I still play, and I still find it not even close to being optimised (though my point is void since I’m currently forced to play on a mac… getting in before someone else does).
If anything mods make this worse not improve on those issues, but they bring so much more in other aspects.
Yeah completely agree re: mods. When they’re overloaded on servers you really see the framerate go to shit. Played on one with 15+ mods the other night, really enjoyed that 40+ framerate again lol. However, that being said, that also happens in most games that use mods to alter their graphics as well, as the mods themselves generally aren’t optimised. How do you find the macs performance as such?
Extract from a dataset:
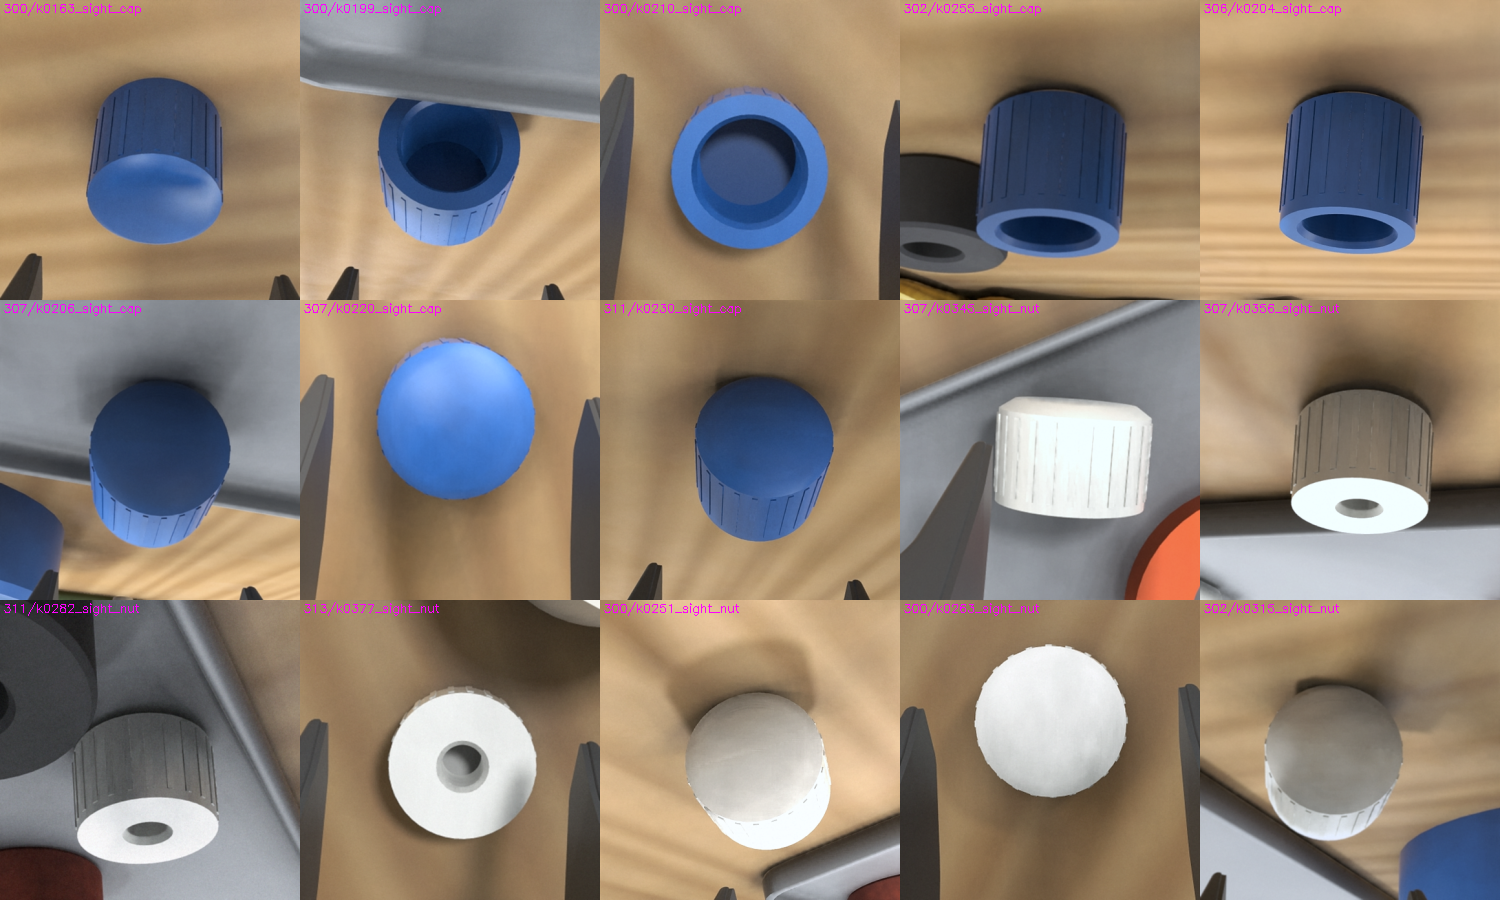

It plays but with PC obviously being the main system each patch is slightly different. Im currently playing with most stuff turned down to have a decent frame rate.
I tend to find when they had major patches that I need to turn it all down, wait a few patches then i can slowely turn things back up.
By no means is this an ideal situation but i knew what i was getting into.
Though switch to bootcamp (which i need to get setup again) and it runs a lot better.
Hire someone to optimize your shitty game instead. Fuck I just want a stable frame rate.
Sell it to China ;D
Does this mean the blind fans of the game can stop citing the law suit as the reasons behind charging money for DLC before the base game is complete. Seems like they have money to burn
Can’t help but feel it’s more about trying to keep players and draw them back rather than a genuine Modder support programme.
Frankly it would have been a fantastic idea that could’ve achieved both and more if done some time ago.
On the subject of the paid mods programme from Valve/Bethesda.
For me it was the woeful profit share.
Valve took 30% and Bethesda took 45% leaving a measly 25% for the Modder.
They both blamed each other, but they both knew what they were asking for at the end of the day, everyone had to shake hands and sign on the dotted line.
So how long till these devs pay a modder who was using copyrighted material. Which then results in said owner of copyright suing the shit out of Ark Survival evolved devs
Great game and all but how are people supposed to enjoy the games when they have a gtx 1080 ti ($700 USD) and can’t even get a stable 60fps at 1080p epic settings????
I really enjoyed this game but the optimization kept me from playing.